I. When Japan bombed Pearl Harbor on December 7, 1941, I was a seventeen-year-old high school senior at Phillips Academy, Andover. I could hardly wait to get out of school and enlist.

George H. W. Bush was all about the memoirs. His book Looking Forward — though not the source of this quote — was the first to be published by a Vice President who was still in office. He also published his letters, from which this is taken, as well as revisited the great crises of his administration, from Gorbachev to the Gulf War.

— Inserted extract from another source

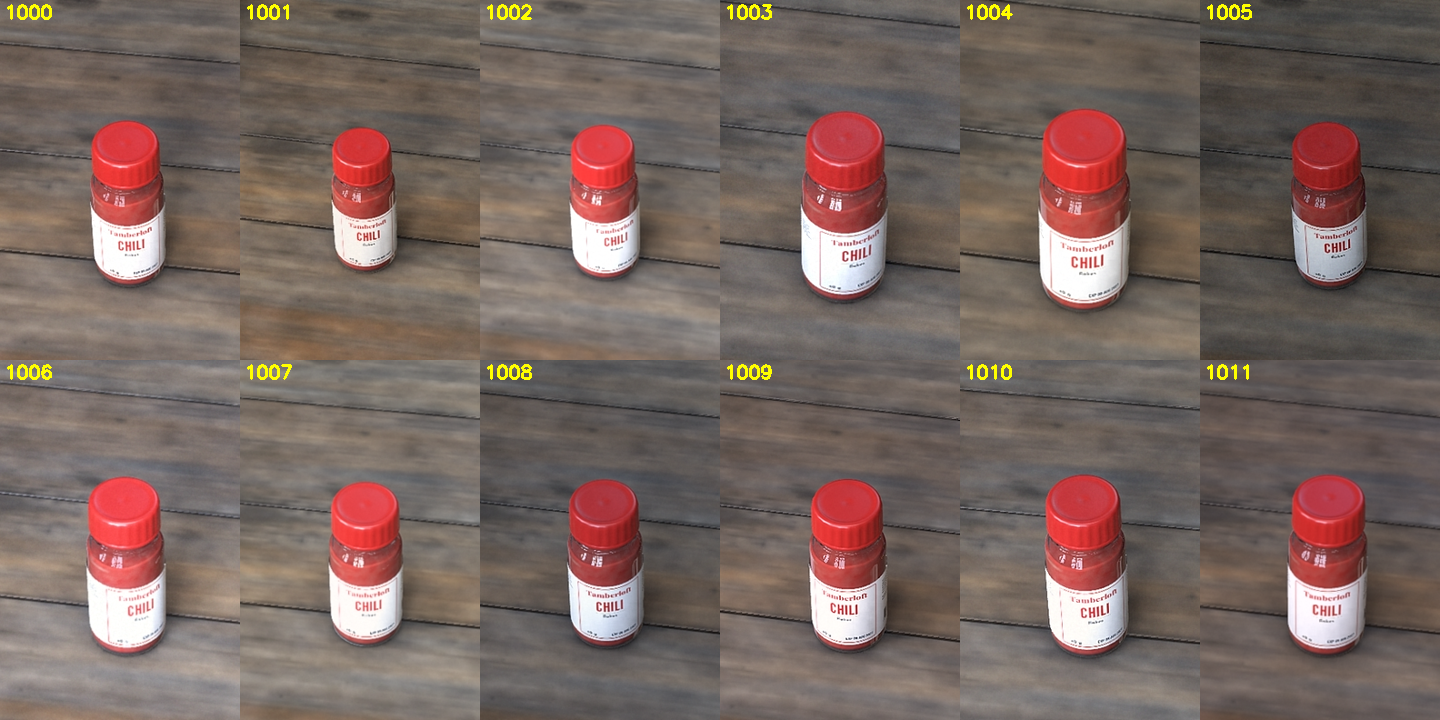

J. That the Constitution does not confer upon Congress power to interfere with slavery in the States, has been admitted by all parties and confirmed by all judicial decisions ever since the origin of Federal Government.

This was the tough one, to separate the 9/10-ers from the all-stars. This is the opening line of Mr. Buchanan’s Administration on the Eve of the Rebellion, from, of course, President James Buchanan. His memoir, like Grant’s, is focused on the Civil War, but this covers those days at the end of his presidency leading up to the crisis before Lincoln took the reins.